Although the plan includes the Beale Street Landing, a downtown harbor, and public garages on Main and Court Square, the most controversial part is the creation of a tax increment financing (TIF) trust fund that will generate $189 million over the next 30 years. When properties with payment-in-lieu-of-taxes (PILOTs) return to the city tax rolls -- after having their property taxes frozen for 15 years -- the additional tax monies will then go to the TIF. The city won't lose any money under the plan, but it won't gain any under it, either. The money will then be used for public projects within the CBID.
Councilman John Vergos said he had a problem delegating a chunk of tax-dollar revenue to a nonelected body even if the council had approving authority over public projects. "What happens if we didn't like anything? The money would just sit there," he said.

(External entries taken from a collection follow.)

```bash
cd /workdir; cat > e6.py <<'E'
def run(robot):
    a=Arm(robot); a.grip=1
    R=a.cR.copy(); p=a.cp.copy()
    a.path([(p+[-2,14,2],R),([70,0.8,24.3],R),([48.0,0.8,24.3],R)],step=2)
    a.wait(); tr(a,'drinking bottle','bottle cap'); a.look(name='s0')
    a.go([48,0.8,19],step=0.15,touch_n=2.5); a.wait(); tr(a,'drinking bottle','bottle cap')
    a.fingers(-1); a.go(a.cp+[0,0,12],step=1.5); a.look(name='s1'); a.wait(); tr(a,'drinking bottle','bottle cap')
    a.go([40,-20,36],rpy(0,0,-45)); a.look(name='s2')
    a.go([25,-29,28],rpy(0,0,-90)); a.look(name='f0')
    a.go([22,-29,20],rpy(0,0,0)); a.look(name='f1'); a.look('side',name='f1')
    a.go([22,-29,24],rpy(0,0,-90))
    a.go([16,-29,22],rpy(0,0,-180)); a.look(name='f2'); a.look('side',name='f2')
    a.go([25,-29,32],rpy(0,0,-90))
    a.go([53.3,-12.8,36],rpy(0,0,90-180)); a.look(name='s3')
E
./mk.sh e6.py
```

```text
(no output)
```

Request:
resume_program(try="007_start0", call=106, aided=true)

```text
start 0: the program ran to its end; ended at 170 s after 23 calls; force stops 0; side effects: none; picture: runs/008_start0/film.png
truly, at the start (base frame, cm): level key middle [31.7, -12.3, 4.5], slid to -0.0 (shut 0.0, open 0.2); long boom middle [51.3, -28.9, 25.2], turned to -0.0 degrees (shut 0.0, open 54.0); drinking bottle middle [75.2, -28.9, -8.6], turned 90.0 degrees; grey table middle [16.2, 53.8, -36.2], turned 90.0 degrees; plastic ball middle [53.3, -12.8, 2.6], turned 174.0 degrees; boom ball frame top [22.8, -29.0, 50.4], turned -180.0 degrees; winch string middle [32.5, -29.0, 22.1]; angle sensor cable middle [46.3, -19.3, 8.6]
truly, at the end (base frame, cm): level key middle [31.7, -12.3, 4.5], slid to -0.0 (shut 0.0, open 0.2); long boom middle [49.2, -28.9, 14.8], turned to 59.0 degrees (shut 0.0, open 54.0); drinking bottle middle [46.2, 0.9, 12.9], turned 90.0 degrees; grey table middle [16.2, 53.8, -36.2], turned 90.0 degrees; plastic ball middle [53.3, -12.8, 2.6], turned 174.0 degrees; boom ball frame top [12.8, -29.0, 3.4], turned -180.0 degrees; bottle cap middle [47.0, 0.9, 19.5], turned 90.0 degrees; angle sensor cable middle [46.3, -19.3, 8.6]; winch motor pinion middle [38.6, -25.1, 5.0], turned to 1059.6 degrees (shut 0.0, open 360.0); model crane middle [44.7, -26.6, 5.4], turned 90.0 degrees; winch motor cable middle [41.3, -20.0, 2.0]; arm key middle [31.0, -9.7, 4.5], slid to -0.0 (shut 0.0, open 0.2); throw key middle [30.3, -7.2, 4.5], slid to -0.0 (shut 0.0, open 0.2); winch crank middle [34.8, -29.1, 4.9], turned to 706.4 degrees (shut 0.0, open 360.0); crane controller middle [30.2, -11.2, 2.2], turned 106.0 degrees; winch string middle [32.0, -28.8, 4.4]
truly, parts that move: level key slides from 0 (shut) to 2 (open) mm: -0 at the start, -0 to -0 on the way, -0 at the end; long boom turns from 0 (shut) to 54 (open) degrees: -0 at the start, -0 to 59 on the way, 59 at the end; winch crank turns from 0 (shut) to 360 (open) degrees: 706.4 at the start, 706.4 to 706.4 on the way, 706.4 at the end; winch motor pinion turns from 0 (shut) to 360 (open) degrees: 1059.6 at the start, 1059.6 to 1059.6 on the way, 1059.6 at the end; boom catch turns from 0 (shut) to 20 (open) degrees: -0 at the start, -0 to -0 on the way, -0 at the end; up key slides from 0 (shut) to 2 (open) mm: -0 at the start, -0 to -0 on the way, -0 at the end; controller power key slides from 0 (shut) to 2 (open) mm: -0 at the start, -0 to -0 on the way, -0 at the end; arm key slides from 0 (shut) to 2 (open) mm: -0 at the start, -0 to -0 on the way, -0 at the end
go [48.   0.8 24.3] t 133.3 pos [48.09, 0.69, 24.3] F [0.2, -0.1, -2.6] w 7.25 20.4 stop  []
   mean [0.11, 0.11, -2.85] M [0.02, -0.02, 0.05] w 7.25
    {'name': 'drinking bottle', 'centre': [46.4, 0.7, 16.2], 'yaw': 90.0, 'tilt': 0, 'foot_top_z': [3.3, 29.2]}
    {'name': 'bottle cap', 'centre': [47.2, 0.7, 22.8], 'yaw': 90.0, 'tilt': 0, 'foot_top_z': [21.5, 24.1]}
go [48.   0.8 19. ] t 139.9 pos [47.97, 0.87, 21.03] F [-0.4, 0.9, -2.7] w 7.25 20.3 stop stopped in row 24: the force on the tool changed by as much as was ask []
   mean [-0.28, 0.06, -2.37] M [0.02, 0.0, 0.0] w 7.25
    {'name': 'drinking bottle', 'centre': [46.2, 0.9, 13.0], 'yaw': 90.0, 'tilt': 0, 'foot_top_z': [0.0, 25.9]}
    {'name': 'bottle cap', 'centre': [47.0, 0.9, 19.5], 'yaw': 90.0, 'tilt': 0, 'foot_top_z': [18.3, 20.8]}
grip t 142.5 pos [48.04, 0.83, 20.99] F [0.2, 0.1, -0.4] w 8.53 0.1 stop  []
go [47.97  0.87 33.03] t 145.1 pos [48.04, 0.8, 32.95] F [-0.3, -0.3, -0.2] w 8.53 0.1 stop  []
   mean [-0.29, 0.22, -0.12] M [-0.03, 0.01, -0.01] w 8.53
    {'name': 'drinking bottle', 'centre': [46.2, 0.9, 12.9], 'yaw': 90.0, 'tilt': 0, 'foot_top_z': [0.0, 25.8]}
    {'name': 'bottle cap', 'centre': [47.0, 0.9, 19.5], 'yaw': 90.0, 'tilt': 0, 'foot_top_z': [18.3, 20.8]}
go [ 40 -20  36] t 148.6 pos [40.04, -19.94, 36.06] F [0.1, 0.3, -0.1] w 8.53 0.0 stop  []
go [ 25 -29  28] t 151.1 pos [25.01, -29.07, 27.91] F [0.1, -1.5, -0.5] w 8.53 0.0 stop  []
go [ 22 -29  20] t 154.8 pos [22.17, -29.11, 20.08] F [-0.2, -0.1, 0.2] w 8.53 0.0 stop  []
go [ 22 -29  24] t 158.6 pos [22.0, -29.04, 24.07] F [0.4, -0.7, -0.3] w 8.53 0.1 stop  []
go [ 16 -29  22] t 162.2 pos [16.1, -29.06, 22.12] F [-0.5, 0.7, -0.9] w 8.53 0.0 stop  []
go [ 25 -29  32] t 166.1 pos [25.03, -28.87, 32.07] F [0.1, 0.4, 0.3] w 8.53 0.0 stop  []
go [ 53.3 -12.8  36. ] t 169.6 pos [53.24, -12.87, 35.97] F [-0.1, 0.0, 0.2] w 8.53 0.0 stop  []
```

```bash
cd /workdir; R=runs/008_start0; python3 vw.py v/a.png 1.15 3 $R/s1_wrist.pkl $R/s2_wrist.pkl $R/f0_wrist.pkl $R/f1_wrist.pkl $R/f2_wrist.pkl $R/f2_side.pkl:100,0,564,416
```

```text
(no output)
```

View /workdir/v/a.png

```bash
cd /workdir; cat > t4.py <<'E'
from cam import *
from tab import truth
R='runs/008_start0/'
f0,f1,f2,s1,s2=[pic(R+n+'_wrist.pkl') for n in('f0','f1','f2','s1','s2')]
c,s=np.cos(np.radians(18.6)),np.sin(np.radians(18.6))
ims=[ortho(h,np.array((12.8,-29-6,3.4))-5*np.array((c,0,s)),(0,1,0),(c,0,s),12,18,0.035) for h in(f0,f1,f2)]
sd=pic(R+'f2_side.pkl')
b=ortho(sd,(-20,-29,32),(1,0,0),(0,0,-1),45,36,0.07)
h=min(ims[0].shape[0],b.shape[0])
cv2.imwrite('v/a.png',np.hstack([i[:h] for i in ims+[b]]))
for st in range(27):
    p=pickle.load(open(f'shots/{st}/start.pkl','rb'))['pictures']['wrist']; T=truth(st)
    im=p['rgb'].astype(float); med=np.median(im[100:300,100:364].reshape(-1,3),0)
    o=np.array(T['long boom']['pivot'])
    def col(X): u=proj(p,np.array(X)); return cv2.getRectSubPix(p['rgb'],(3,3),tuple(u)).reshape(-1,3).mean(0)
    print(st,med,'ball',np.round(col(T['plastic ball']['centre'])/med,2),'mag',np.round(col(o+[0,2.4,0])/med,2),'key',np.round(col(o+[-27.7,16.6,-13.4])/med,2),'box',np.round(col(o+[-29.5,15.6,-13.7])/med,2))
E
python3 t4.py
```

He was also concerned that the city might be giving away money it needs for unforeseen, higher-priority issues that may occur in the future. Other council members were upset that, under the plan, schools did not share in the growth.
"Some of the council members feel we've done enough for downtown," said Rickey Peete, planning and zoning committee chairman. "We need to do a lot of other areas: North Memphis, South Memphis, Hickory Hill." He said the city needs to find a balance between what other areas get and how to maintain and strengthen the epicenter of the city.
"It's a substantial amount of money. The question is now: How is that going to be allocated?" said Peete.
The City Council will hear the full plan in October.
By Bianca Phillips
When it comes to reworking the current Disaster Prevention Plan, the Memphis-Shelby County Emergency Management Agency (EMA) is going to need a little outside assistance.
With new federal guidelines requiring more public involvement, the EMA is calling on the citizens of Shelby County to give their input in a public forum scheduled for September 22nd at Central High School. The Federal Emergency Management Agency (FEMA) wants all counties in the state to rework their plans, and they've handed out grants to get the job done.
"We're looking at things like tornadoes, flooding, and earthquakes, the kind of things that are going to come in and take us out as a community," said Joe Lowry, EMA's emergency planning officer. "What we're looking for is legitimate input. We don't want people that are unhappy with something and just want to come and whine to us."
According to Lowry, the EMA has a significant amount of data that needs to be added to the new plan. He said that hazardous-waste sites should be worked into the plan according to their proximity to earthquakes zones, and they've completed a baseline radiation study in the county.